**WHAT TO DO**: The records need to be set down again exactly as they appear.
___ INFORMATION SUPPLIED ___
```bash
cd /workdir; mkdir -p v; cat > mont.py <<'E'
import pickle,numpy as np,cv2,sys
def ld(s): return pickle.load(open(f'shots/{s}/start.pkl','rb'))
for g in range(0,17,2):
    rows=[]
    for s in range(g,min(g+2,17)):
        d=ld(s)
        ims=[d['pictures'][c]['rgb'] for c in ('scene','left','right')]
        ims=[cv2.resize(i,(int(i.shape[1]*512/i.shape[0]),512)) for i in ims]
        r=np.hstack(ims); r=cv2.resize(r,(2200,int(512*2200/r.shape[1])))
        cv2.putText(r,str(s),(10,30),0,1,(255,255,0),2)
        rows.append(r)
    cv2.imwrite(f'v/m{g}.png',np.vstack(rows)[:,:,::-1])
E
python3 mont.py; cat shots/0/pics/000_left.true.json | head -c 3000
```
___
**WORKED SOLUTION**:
```bash
cd /workdir; mkdir -p v; cat > mont.py <<'E'
import pickle,numpy as np,cv2,sys
def ld(s): return pickle.load(open(f'shots/{s}/start.pkl','rb'))
for g in range(0,17,2):
    rows=[]
    for s in range(g,min(g+2,17)):
        d=ld(s)
        ims=[d['pictures'][c]['rgb'] for c in ('scene','left','right')]
        ims=[cv2.resize(i,(int(i.shape[1]*512/i.shape[0]),512)) for i in ims]
        r=np.hstack(ims); r=cv2.resize(r,(2200,int(512*2200/r.shape[1])))
        cv2.putText(r,str(s),(10,30),0,1,(255,255,0),2)
        rows.append(r)
    cv2.imwrite(f'v/m{g}.png',np.vstack(rows)[:,:,::-1])
E
python3 mont.py; cat shots/0/pics/000_left.true.json | head -c 3000
```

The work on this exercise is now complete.